Emran El-Badawi, co-director of the newly formed International Qur’anic Studies Association, told the Christian Science Monitor in 2013:

Change is certain to come to the Islamic world, not just to the streets of Cairo or Istanbul but deep within Islam’s religious tradition as well. The Turkish Directorate of Religious Affairs, called the Diyanet, recognizes this with its seven-volume revision of the Hadith – which is the source of Sharia law and second only to the Quran.

Thousands of the prophet’s sayings and traditions were circulated and eventually collected in the centuries after his death in 632. The sheer size of Hadith collections and their archaic 7th century Arabian context have made the texts too intractable for many Muslims today. This is the challenge which the six-year Turkish Hadith project, with its selections and interpretive essays, seeks to overcome.

The central issue surrounding the Hadith, as with other foundational religious works such as the Bible, is whether it should be read literally or in a historical context and for its inspired message. A literal reading, for instance, may seek to justify medieval practices like severing the hands of thieves or allowing underage marriage. An inspired interpretation would see them as historical practices absent the kind of rule of law that democracies like Turkey have today.

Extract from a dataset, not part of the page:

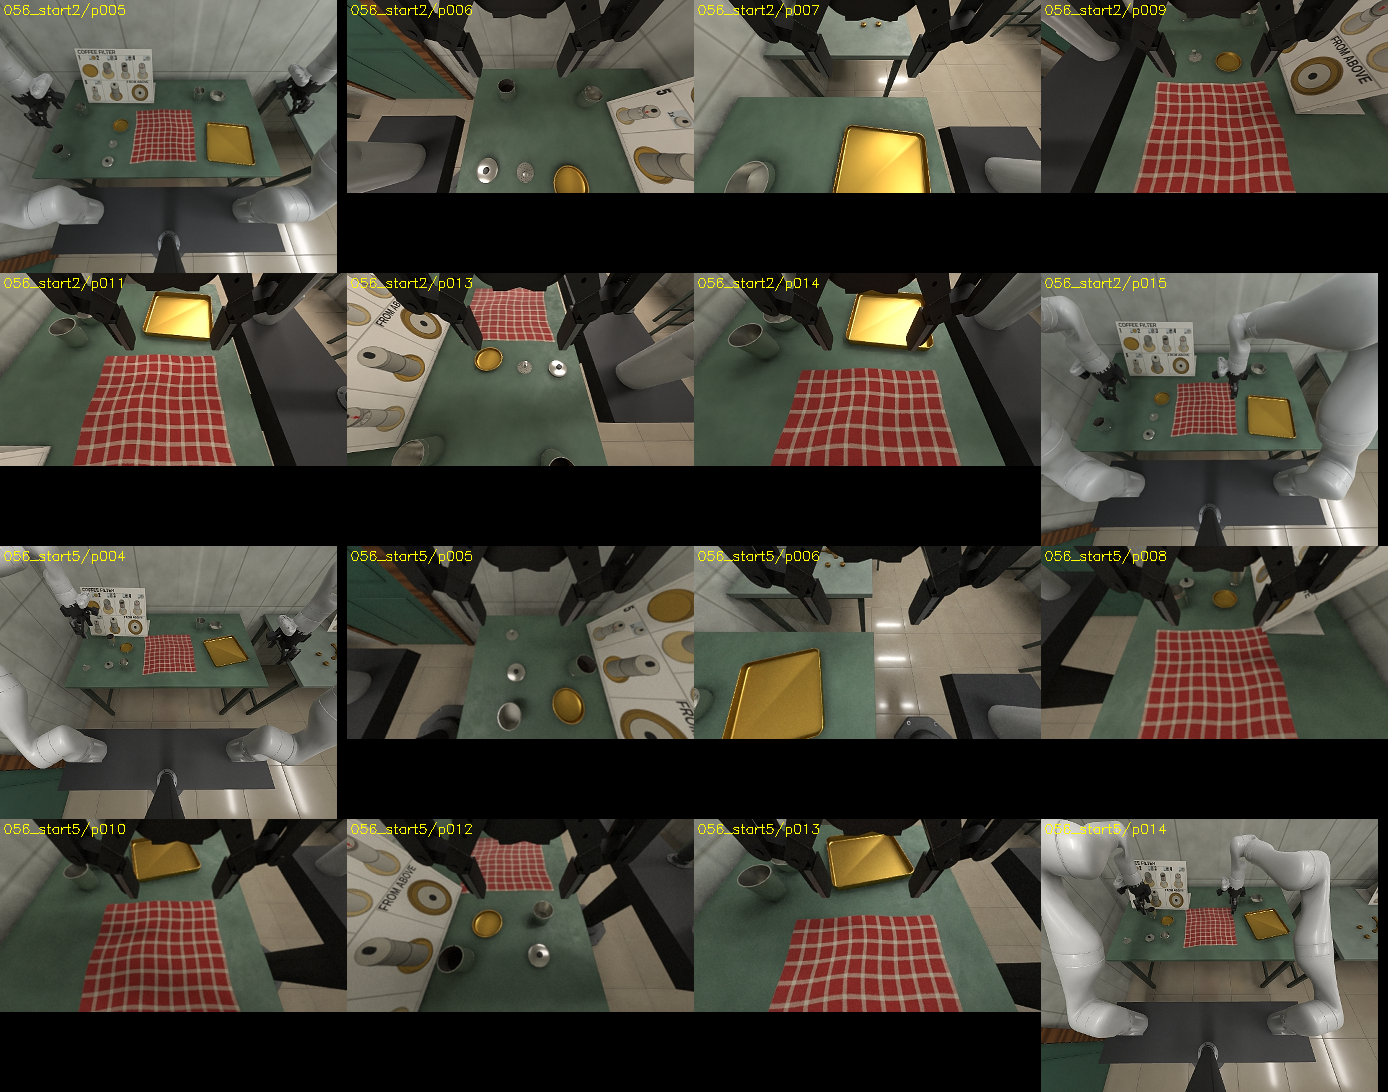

The question for Turkey’s new multi-volume set is whether its contemporary interpretations can be widely appreciated by the Islamic community, or whether they will be considered too avant-garde – the fate of previous modern interpretations.

Elie Elhadj, in his post A Turkish Martin Luther: Can Hadith be Revised? on on Joshua Landis‘ Syria Comment blog wrote in 2010:

The Indian Islamic thinker Muhammad Ashraf observed that it is curious that no caliph or companion found the need to collect and write down the Hadith traditions for more than two centuries after the death of the Prophet (Guillaume, Islam, 1990, 165). Ignaz Goldziher concludes “it is not surprising that, among the hotly debated controversial issues of Islam, whether political or doctrinal, there is none in which the champions of the various views are unable to cite a number of traditions, all equipped with imposing Isnads” (Goldziher, Muslim Studies, 1890, Vol. II., 44). John Burton observes, “the ascription of mutually irreconcilable sayings to several contemporaries of the Prophet, or of wholly incompatible declarations to one and the same contemporary, together strain the belief of the modern reader in the authenticity of the reports as a whole” (Burton, An introduction to the Hadith, 1994, xi).

Leaders of Turkey’s Hadith project say successive generations have embellished the text, attributing their political aims to the Prophet Muhammad (BBC, February 26, 2008).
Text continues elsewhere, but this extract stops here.